Probing Equatorial Ionospheric TEC at Sub-GHz Frequencies with Wide-Band (B4) uGMRT Interferometric Data

TL;DR

This study uses wide-band uGMRT interferometric data to measure and analyze the ionospheric TEC and its turbulence characteristics at low latitudes near the Equatorial Ionization Anomaly, revealing high phase variability.

Contribution

It introduces a method for precise TEC measurement using uGMRT data and characterizes ionospheric turbulence with a power-law slope, highlighting challenges for radio interferometry calibration.

Findings

Measured differential TEC with sub-1 mTECU precision.

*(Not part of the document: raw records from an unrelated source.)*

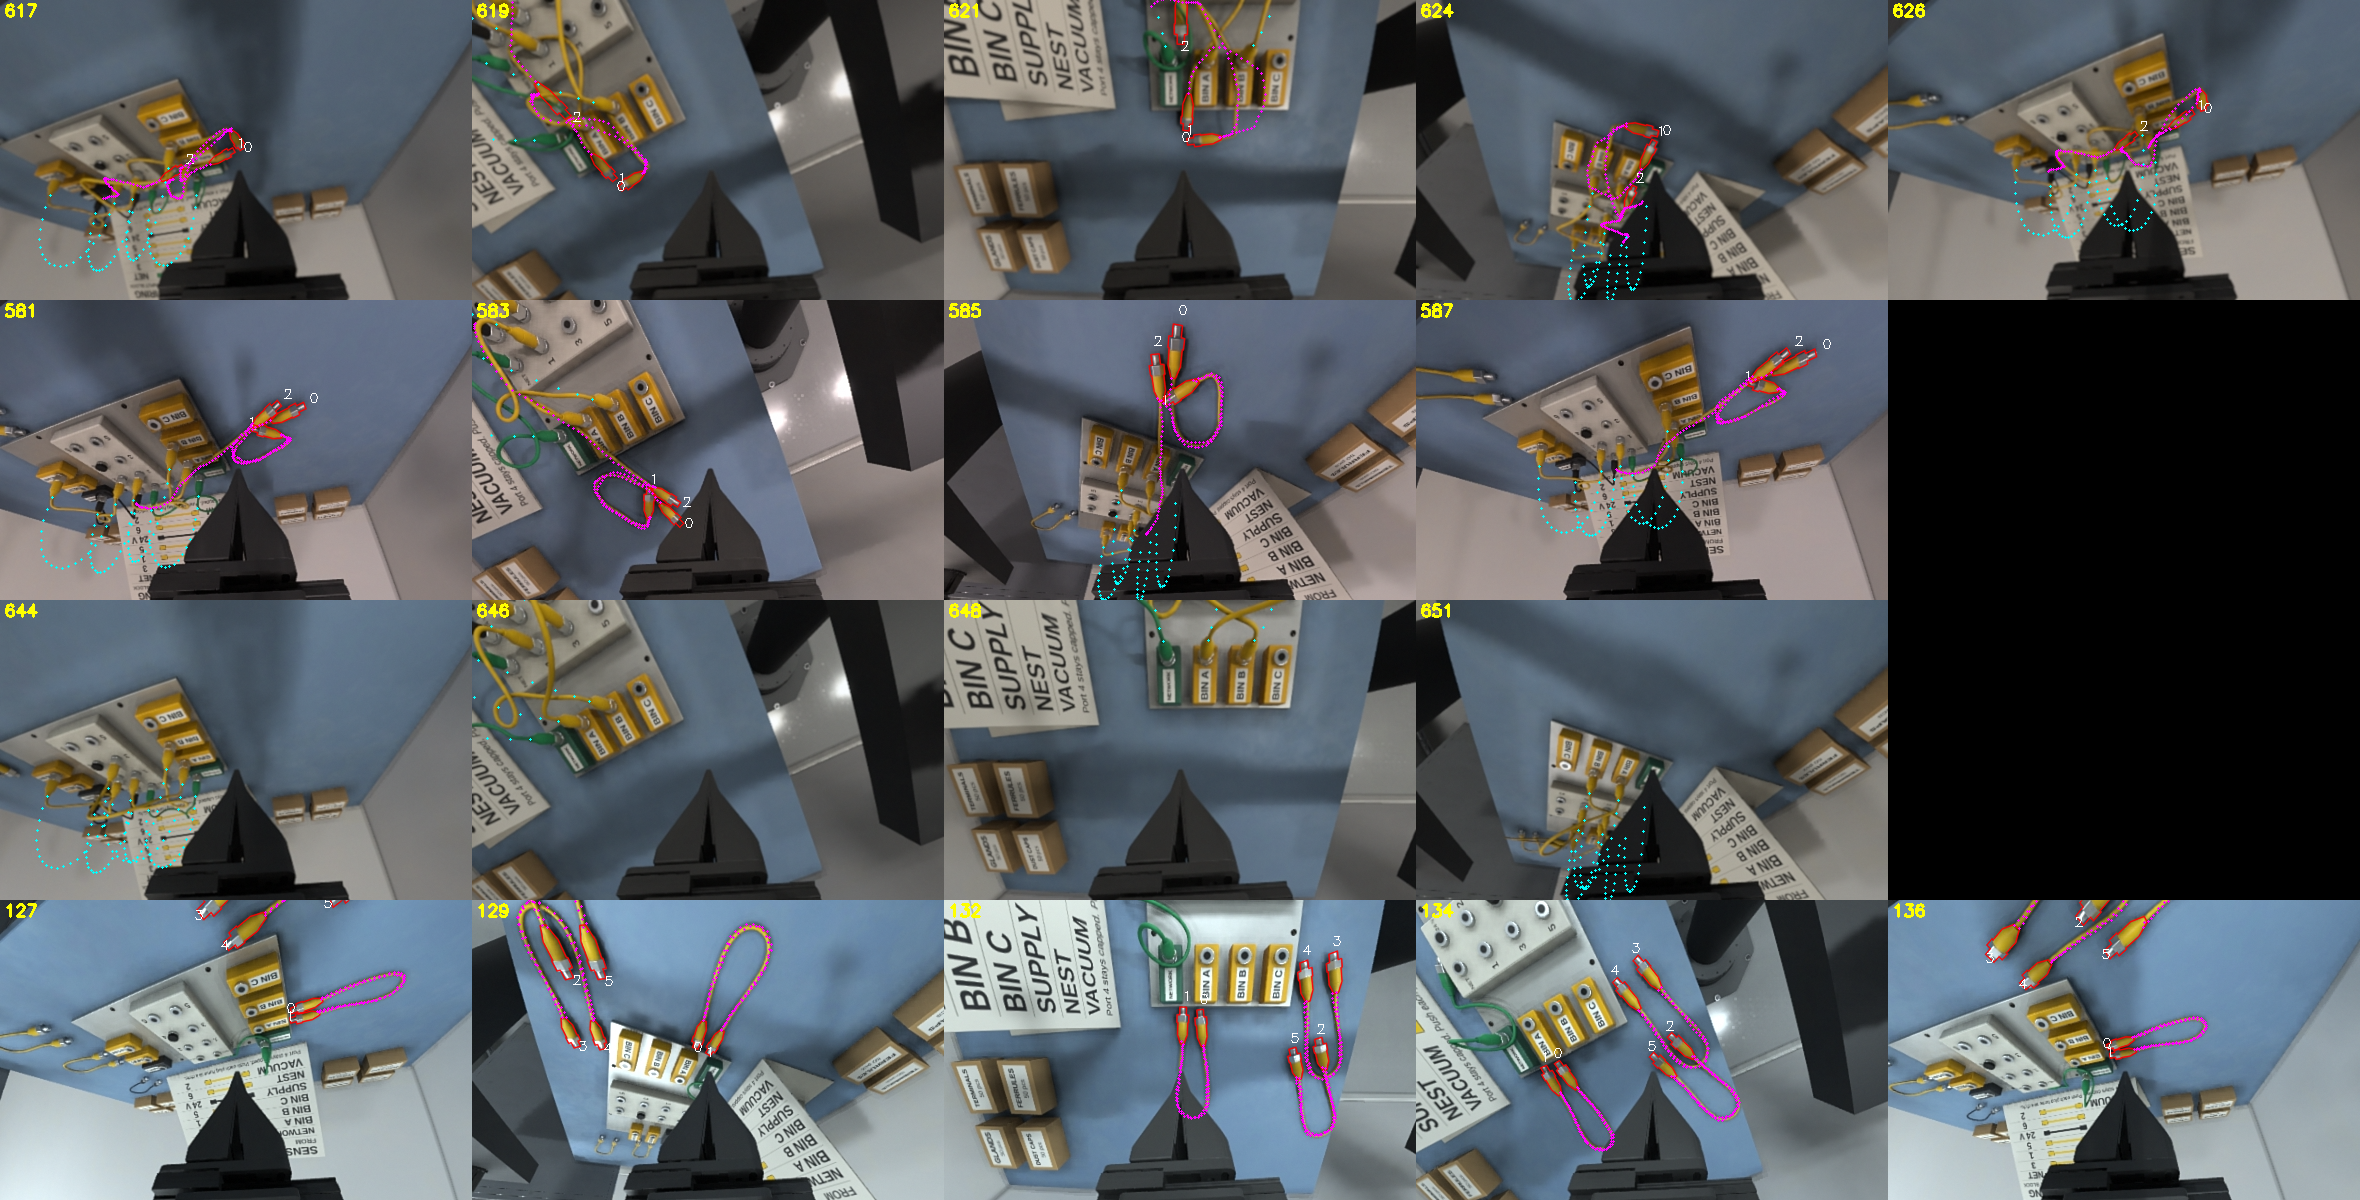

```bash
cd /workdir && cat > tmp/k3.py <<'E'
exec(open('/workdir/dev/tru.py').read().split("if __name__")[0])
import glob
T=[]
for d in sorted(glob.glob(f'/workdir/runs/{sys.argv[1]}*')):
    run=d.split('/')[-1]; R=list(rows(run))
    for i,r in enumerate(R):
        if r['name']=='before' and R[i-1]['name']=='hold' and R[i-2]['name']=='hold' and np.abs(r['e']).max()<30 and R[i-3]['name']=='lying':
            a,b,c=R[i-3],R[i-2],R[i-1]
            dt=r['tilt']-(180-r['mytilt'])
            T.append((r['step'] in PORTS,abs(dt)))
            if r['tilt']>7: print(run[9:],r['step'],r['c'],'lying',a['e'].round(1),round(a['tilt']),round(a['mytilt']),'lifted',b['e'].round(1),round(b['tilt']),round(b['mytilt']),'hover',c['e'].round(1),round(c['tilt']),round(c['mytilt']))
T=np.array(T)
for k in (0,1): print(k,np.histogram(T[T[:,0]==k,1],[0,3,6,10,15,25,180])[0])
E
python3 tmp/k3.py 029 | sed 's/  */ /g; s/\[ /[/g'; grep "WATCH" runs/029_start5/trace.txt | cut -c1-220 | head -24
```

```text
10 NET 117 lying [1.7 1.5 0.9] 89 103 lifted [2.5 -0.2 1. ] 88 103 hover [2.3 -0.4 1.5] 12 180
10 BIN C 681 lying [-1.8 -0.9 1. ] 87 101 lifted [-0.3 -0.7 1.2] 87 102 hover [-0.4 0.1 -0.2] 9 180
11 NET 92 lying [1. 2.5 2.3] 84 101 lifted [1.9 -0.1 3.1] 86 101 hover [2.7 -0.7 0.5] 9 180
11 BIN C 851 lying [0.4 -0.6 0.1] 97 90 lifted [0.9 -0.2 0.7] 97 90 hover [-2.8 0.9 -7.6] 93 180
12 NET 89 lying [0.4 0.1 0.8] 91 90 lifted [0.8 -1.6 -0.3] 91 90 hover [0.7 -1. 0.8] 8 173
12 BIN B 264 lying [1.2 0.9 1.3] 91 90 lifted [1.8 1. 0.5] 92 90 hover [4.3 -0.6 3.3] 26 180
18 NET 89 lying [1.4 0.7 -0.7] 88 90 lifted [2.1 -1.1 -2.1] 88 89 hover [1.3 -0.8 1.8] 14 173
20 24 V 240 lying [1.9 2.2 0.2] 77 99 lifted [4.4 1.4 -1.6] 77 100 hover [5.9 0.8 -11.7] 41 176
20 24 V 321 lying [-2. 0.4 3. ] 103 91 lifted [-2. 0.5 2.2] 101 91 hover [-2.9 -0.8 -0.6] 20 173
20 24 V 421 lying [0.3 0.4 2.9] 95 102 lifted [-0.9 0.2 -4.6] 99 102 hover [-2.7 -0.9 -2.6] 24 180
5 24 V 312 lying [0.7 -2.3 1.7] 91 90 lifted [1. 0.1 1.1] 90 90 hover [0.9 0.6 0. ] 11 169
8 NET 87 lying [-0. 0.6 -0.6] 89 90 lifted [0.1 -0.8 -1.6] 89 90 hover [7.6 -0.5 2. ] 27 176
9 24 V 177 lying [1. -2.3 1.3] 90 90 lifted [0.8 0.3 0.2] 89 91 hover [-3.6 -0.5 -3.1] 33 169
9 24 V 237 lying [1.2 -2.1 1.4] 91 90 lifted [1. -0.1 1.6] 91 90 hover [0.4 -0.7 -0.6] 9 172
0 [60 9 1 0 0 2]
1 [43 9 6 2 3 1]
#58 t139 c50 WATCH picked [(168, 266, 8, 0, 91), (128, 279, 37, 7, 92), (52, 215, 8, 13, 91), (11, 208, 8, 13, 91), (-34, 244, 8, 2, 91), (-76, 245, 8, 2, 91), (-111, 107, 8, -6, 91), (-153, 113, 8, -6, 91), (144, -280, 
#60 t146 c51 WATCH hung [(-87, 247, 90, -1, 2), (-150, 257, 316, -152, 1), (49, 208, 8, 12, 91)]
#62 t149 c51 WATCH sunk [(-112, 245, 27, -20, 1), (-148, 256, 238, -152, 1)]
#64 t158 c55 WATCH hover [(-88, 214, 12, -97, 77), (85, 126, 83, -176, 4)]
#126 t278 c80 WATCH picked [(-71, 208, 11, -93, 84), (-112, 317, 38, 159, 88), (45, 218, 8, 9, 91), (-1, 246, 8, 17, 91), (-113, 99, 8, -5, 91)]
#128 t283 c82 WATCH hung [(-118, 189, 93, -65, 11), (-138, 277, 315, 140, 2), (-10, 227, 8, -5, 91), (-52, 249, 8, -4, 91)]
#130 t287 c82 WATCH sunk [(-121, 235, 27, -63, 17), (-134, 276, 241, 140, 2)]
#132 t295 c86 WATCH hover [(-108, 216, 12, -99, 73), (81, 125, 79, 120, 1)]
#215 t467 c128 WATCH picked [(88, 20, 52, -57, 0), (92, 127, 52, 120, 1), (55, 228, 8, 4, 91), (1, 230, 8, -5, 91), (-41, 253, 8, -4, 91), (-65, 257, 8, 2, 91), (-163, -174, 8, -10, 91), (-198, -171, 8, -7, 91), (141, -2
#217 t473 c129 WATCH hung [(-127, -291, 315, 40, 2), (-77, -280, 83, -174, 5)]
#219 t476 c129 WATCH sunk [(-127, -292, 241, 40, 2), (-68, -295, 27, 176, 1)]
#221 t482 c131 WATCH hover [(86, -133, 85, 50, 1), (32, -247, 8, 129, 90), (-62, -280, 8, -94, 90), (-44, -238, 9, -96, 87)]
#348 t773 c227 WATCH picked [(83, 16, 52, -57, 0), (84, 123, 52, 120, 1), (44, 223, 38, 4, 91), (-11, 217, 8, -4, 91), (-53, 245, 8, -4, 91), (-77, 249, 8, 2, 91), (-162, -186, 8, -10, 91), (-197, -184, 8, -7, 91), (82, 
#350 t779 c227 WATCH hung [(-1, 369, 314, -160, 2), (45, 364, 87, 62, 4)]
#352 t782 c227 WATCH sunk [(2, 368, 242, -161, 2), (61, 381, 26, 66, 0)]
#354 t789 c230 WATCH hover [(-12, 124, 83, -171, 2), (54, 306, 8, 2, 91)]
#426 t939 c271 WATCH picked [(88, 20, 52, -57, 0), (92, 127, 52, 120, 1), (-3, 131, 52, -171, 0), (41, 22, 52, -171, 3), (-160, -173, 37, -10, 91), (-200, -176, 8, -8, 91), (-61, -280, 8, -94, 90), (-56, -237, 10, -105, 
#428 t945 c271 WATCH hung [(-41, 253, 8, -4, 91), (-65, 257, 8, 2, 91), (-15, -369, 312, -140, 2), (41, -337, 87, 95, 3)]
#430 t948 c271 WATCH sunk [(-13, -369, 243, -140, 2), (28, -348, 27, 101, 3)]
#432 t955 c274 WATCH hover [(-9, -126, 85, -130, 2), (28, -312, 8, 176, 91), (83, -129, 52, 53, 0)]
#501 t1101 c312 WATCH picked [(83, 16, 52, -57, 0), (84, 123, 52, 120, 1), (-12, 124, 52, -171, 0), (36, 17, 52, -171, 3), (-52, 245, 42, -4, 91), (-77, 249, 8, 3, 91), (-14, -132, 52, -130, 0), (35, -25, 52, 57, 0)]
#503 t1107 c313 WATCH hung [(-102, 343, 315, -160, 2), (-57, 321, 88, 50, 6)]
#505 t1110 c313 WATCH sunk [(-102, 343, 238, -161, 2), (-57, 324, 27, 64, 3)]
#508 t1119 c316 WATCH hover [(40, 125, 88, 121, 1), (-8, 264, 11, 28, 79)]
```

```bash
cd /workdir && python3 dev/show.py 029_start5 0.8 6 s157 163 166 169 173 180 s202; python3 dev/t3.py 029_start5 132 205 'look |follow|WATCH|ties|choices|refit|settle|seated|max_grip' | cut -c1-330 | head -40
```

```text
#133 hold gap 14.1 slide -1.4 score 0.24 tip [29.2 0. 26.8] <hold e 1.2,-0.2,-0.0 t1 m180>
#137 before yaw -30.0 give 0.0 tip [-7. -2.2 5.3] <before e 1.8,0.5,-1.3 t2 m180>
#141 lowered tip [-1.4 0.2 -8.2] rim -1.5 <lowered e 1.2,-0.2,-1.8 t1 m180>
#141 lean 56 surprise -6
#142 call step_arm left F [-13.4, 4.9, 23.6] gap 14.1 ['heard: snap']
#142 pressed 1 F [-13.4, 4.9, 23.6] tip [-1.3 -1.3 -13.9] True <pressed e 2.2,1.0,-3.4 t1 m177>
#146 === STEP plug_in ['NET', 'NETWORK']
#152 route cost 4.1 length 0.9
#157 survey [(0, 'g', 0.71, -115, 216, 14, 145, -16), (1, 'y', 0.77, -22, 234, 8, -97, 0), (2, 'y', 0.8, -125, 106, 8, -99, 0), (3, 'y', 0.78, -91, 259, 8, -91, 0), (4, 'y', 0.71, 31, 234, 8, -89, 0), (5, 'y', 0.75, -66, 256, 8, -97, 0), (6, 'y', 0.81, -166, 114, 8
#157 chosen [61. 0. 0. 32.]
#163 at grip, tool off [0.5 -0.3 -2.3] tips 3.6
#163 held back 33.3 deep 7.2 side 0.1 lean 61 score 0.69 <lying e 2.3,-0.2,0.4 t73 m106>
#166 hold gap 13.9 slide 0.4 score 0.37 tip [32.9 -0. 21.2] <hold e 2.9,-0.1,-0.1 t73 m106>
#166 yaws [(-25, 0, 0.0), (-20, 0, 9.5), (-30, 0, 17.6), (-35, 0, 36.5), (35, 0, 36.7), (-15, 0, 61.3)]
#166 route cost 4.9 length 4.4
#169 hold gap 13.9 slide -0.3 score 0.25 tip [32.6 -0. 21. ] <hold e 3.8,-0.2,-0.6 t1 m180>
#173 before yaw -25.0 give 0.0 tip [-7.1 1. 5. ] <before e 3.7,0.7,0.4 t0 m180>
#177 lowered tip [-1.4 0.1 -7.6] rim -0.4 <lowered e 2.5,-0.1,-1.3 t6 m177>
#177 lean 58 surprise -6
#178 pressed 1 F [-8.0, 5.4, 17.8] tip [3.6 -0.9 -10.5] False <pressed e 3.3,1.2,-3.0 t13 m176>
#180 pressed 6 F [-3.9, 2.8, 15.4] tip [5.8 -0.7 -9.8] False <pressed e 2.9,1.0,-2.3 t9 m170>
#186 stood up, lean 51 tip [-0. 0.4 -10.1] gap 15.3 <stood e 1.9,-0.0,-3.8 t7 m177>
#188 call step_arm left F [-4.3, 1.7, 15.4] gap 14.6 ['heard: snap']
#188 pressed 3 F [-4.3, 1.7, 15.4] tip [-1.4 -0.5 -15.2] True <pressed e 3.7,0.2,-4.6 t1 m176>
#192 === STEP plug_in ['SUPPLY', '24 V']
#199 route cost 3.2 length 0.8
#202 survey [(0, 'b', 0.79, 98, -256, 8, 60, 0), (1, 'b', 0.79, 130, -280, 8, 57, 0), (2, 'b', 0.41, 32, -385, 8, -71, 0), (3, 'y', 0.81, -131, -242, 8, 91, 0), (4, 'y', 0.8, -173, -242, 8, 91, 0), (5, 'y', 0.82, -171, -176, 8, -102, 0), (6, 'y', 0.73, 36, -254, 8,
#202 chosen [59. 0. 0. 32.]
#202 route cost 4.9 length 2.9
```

Found a turbulence power-law slope of 1.72, deviating from Kolmogorov.

Identified a diffractive scale of 6.66 km indicating high phase variability.

Abstract

Phase stability at low radio frequencies is severely impacted by ionospheric propagation delays. Radio interferometers such as the Giant Metrewave Radio Telescope (GMRT) are capable of detecting changes in the ionosphere's total electron content (TEC) over larger spatial scales and with greater sensitivity compared to conventional tools like the Global Navigation Satellite System (GNSS). Thanks to its unique design featuring both a dense central array and long outer arms-and its strategic location, the GMRT is particularly well-suited for studying the sensitive ionospheric region located between the northern peak of the Equatorial Ionization Anomaly (EIA) and the magnetic equator. In this study, we observe the bright flux calibrator 3C48 for ten hours to characterize and study the low-latitude ionosphere with the upgraded GMRT (uGMRT). We outline the methods used for wideband data reduction and processing to accurately measure differential TEC (dTEC) between antenna pairs, achieving a precision of less than 1 mTECU for the central square antennas and approximately 1 mTECU for the arm antennas. The measured dTEC values are used to estimate the TEC gradient across the GMRT arm antennas. We measure the ionospheric phase structure function and find a power-law slope of $\beta = 1.72$, indicating deviations from pure Kolmogorov turbulence. The inferred diffractive scale the spatial separation over which the phase variance reaches $1 \text{rad}^2$ is 6.66 km. A small diffractive scale implies high phase variability across the field of view and reduced temporal coherence, which poses challenges for calibration and imaging.